Babaamaajimowinan (Telling of news in different places)

NONFICTION: "Holding Our World Together," by Brenda J. Child

In her latest book, Brenda J. Child, a member of the Red Lake Ojibwe tribe who teaches at the University of Minnesota, describes a centuries-old battle to preserve Ojibwe culture. This battle has not raged over land alone, but over the preservation of an entire way of life: agriculture, language, religious traditions, ecological sensibility and views on the role of women. What Child meticulously portrays is a long-standing and systematic effort by European settlers, and, later, by the U.S. government, to "Christianize," "civilize" and "Americanize" the Ojibwe.

Child marshals an accessible blend of chronological history and American Indian oral tradition to illustrate how the Ojibwe have survived; she credits the powerful influence of the women "who hold things together" during cultural crisis. She begins by explaining the central role women have traditionally played in the tribe's agriculture and economy. For example, women have played a predominant role in the harvesting of wild rice, during which "collectives of women of all ages" organized every aspect of production, processing and distribution.

Child also describes how Ojibwe women shared resources and decisionmaking authority in a way that patriarchal European settlers found utterly unacceptable.

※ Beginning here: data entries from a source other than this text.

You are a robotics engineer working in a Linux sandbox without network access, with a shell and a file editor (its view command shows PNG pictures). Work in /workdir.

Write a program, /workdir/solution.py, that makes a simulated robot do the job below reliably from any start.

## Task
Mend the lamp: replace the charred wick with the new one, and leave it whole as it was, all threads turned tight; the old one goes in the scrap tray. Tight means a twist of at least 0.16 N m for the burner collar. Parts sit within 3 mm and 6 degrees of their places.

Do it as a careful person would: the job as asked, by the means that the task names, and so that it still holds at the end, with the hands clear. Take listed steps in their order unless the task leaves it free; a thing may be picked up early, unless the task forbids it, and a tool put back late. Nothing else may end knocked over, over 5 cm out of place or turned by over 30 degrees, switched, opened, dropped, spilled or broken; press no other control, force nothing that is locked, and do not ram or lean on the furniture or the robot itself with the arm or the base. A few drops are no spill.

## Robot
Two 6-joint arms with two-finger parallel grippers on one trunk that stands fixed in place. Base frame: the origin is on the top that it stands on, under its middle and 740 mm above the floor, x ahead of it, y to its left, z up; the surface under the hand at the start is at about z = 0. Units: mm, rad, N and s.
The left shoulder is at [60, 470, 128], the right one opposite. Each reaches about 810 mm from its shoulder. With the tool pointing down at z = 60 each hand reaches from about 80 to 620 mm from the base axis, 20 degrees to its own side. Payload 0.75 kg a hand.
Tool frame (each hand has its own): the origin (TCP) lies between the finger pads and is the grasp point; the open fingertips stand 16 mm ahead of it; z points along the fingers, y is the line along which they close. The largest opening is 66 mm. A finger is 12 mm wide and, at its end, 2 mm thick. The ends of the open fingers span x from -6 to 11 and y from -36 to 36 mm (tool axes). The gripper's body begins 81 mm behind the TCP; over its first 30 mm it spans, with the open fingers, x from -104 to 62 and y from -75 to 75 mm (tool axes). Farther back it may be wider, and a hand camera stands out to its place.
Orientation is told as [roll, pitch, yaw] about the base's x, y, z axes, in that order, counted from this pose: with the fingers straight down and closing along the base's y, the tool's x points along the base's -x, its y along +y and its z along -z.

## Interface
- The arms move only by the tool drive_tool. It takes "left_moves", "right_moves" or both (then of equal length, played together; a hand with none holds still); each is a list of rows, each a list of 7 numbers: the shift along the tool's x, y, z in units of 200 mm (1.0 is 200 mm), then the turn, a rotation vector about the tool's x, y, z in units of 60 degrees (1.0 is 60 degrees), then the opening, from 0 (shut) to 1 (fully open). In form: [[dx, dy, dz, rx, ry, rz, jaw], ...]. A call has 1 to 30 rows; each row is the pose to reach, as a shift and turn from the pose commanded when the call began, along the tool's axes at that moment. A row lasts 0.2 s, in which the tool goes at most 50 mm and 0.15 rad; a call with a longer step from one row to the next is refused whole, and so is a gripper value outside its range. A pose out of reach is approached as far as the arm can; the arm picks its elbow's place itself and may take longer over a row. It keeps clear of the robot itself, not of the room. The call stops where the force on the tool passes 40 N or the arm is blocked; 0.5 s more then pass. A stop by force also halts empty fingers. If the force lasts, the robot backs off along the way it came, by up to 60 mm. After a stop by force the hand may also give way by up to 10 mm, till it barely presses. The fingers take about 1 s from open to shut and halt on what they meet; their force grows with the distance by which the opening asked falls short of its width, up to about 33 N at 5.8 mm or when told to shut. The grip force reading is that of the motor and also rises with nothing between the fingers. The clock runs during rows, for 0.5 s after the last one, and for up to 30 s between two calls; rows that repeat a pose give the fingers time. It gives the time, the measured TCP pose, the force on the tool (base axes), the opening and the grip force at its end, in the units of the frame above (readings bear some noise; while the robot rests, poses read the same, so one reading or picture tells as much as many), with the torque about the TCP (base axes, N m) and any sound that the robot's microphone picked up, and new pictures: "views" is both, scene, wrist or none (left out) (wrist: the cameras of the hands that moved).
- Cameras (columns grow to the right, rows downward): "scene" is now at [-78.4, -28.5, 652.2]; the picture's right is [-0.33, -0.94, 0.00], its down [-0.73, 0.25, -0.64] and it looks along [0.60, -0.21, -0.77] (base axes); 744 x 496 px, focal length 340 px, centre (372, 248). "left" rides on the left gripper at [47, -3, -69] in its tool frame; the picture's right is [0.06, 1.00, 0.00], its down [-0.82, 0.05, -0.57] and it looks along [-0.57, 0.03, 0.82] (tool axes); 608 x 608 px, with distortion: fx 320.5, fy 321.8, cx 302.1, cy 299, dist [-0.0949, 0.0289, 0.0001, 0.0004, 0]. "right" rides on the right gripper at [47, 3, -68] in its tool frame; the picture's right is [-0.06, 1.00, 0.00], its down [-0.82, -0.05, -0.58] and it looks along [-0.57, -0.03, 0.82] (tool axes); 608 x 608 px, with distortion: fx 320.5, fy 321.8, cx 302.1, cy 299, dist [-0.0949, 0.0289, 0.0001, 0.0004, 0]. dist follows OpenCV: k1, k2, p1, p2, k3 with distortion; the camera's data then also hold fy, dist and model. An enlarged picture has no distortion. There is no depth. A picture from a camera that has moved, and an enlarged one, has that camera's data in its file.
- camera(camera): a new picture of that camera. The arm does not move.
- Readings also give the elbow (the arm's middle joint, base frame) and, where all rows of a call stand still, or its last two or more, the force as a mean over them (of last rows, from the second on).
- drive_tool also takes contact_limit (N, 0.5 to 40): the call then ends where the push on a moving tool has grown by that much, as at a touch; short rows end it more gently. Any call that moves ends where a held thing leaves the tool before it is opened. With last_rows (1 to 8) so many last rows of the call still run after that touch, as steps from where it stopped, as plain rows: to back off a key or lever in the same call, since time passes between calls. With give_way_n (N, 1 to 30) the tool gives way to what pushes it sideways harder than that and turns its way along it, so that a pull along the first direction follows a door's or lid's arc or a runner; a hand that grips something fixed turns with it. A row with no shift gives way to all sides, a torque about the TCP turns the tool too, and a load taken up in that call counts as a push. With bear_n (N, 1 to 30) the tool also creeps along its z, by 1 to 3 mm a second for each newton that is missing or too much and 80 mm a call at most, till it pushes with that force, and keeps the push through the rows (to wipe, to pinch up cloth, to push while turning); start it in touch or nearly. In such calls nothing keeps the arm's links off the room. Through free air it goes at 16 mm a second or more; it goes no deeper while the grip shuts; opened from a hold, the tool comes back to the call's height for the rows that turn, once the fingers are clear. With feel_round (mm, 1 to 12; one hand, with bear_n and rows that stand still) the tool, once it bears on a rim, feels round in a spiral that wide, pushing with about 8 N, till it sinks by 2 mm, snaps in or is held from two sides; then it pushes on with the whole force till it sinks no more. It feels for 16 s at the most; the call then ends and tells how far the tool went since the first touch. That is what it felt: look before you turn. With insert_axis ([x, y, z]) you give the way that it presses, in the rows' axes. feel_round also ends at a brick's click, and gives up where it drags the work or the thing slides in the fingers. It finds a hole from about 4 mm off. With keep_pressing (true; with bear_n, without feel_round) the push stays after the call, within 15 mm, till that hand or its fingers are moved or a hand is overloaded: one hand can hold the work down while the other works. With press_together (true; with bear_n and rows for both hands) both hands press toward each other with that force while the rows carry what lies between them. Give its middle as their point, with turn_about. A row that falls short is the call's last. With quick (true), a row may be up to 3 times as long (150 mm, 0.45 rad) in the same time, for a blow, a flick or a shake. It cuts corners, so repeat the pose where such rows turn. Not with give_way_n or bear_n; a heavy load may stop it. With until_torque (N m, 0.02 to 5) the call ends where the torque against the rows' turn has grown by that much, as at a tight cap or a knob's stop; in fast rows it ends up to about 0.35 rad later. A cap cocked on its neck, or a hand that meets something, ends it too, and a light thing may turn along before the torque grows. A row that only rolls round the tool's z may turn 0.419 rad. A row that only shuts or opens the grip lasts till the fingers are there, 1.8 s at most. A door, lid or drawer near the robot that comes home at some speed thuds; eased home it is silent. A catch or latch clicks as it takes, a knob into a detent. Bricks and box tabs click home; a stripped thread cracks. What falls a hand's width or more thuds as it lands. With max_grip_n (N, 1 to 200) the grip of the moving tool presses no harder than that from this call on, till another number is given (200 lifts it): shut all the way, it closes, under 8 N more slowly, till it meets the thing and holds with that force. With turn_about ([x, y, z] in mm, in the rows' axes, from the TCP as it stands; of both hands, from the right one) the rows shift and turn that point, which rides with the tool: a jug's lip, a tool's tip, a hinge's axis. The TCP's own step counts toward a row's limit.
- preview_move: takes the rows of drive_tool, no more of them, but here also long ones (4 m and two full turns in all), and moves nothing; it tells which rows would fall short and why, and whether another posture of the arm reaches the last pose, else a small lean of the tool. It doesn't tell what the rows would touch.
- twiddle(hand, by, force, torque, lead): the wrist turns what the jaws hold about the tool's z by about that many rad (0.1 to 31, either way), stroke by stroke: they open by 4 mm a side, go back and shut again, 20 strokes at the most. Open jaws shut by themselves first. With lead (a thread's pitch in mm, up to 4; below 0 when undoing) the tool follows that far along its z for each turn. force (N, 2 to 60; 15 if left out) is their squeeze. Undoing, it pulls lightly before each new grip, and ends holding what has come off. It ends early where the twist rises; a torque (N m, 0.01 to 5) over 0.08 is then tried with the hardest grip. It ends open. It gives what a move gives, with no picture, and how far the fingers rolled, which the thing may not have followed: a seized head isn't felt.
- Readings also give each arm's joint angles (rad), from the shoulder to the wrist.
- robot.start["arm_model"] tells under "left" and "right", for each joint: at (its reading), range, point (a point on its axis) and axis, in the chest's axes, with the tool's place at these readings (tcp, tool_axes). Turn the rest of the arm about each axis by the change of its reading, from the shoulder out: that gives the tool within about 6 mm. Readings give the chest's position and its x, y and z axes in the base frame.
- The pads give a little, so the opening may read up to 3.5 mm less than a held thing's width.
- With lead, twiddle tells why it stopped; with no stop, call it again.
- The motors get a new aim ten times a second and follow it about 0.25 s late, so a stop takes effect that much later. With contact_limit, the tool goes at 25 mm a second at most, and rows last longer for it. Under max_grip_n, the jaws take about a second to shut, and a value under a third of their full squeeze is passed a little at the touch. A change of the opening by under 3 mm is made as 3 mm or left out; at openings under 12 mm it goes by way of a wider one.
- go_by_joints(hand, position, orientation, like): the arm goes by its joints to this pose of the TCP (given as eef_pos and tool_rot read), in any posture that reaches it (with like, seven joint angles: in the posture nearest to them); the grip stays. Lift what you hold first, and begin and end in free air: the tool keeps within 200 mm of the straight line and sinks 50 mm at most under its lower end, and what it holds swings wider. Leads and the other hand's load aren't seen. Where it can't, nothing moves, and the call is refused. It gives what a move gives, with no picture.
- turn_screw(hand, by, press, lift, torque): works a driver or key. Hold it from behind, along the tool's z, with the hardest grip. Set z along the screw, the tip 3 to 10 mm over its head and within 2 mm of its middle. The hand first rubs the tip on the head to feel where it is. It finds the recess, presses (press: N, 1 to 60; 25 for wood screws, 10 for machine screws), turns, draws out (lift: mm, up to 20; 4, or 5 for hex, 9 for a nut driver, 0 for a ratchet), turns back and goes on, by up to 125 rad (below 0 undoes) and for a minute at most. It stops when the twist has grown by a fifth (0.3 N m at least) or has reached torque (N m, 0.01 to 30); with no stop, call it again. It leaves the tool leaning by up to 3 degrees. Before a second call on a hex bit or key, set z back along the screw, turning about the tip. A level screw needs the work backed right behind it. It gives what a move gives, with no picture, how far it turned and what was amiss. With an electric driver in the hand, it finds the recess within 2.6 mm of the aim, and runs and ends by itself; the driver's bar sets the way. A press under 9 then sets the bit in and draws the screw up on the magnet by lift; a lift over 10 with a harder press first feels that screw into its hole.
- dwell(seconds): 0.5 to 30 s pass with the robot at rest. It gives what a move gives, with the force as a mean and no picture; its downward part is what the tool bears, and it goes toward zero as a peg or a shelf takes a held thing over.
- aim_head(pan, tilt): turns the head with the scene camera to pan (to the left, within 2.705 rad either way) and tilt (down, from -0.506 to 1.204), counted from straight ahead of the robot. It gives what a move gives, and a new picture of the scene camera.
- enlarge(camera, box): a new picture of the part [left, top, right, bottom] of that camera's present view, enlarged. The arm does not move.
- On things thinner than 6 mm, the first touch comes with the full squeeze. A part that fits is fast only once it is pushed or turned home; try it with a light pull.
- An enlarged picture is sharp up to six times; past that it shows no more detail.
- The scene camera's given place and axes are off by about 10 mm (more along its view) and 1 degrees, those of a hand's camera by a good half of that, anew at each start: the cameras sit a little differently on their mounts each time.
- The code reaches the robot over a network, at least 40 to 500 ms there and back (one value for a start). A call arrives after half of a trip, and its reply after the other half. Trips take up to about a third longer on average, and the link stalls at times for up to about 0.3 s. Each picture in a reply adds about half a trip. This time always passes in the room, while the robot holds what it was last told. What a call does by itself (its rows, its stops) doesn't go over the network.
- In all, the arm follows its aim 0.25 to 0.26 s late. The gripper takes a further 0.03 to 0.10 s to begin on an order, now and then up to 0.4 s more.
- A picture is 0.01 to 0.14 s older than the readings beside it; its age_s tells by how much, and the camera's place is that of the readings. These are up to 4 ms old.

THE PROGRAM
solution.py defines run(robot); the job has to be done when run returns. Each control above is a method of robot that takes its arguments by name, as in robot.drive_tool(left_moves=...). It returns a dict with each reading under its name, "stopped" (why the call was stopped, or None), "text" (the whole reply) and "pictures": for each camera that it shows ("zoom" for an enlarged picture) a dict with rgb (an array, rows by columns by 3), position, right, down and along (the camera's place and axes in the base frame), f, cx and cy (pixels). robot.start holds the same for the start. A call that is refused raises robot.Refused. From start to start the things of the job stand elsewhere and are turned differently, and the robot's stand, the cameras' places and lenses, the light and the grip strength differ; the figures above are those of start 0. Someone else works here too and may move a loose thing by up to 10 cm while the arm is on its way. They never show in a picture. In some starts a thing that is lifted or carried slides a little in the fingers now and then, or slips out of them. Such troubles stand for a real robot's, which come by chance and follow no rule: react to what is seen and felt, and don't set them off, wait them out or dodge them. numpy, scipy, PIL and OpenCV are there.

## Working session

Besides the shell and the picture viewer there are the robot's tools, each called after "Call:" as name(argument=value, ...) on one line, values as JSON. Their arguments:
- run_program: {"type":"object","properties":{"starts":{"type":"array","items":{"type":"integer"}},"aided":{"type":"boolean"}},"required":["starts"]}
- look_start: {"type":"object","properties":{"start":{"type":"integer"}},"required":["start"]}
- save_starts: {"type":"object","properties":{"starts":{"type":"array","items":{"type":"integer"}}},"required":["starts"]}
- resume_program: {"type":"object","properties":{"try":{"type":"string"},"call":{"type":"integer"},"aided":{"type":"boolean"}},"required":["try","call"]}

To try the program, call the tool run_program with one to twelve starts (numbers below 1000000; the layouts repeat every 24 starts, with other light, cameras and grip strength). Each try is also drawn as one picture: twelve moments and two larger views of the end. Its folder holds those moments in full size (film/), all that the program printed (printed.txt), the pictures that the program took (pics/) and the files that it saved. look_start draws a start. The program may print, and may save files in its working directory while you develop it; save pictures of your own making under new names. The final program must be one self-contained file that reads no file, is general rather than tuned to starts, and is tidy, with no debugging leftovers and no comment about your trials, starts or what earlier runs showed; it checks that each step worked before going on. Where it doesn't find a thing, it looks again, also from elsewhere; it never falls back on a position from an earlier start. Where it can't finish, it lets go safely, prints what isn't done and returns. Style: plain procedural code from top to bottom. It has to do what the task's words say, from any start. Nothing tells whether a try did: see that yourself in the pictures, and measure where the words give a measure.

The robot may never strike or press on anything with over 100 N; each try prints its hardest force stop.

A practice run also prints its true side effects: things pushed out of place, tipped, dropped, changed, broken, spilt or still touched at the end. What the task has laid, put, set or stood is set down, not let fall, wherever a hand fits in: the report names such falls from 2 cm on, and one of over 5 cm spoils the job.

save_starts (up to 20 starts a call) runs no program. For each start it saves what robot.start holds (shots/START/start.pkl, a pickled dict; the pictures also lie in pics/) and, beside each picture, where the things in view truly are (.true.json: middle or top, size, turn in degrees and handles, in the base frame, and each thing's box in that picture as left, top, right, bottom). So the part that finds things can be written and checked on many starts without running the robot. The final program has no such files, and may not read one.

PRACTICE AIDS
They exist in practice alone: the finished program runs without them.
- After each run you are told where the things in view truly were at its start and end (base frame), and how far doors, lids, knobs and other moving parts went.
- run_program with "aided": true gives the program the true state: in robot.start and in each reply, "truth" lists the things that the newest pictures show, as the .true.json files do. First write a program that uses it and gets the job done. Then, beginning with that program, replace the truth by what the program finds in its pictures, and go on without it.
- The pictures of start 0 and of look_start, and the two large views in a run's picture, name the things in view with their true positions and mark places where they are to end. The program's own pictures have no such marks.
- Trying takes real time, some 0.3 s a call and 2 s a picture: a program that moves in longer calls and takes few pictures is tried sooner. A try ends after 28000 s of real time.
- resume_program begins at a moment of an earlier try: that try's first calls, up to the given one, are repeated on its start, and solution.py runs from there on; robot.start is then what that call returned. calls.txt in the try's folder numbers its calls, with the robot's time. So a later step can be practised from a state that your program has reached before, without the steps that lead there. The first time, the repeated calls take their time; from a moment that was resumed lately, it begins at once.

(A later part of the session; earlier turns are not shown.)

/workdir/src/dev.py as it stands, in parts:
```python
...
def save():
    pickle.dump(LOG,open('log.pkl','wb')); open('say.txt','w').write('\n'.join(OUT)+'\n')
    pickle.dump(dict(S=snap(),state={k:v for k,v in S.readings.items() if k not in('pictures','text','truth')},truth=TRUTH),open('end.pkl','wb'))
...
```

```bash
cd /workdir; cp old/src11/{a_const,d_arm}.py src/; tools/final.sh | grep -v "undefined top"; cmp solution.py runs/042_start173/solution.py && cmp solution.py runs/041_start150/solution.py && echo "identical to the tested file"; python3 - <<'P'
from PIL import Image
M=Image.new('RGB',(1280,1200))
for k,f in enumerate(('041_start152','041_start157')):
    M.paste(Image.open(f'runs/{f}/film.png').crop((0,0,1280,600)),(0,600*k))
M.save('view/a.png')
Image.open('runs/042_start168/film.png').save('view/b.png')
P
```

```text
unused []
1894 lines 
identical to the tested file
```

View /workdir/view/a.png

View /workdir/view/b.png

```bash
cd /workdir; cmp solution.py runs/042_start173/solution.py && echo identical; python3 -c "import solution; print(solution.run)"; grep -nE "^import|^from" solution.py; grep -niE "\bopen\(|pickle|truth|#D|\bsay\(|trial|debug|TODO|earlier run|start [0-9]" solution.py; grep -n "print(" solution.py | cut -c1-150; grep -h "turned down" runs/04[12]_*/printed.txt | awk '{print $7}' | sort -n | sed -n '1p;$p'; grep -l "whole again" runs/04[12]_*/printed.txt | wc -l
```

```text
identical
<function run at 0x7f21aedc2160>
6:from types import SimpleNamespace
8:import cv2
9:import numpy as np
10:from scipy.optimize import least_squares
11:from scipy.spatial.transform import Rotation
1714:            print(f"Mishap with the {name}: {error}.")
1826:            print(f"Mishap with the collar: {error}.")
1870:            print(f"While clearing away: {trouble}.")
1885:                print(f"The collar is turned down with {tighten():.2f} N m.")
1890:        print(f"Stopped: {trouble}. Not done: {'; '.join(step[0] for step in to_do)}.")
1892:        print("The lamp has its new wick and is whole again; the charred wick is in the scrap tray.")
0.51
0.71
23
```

Early settlers and, later, the U.S. government, sought to undermine the Ojibwe way, including the traditional role of women. Child describes a creative, powerful resistance against cultural assimilation. For instance, she describes in heartbreaking detail how the U.S. government set up remote boarding schools and then forcibly removed Ojibwe children from their mothers so that they could be "civilized." One outraged Red Lake mother began a campaign to get her daughter returned home, telling a school superintendent, "it seems it would be much easier to get [my daughter] out of prison than out of your school."

The book's final chapter is called "Minneapolis," and Child uses it to show how Ojibwe women have contributed to a vital urban culture that has honored and transmitted Ojibwe traditions. Even in urban areas, Ojibwe women have become agents for social change that tends to promote tolerance, multiculturalism, strong families and ecology. As Child makes wonderfully clear in this important and inspirational narrative, it's been a long struggle for Ojibwe women, and that struggle continues unabated.

Chuck Leddy is a member of the National Book Critics Circle. He lives in Boston.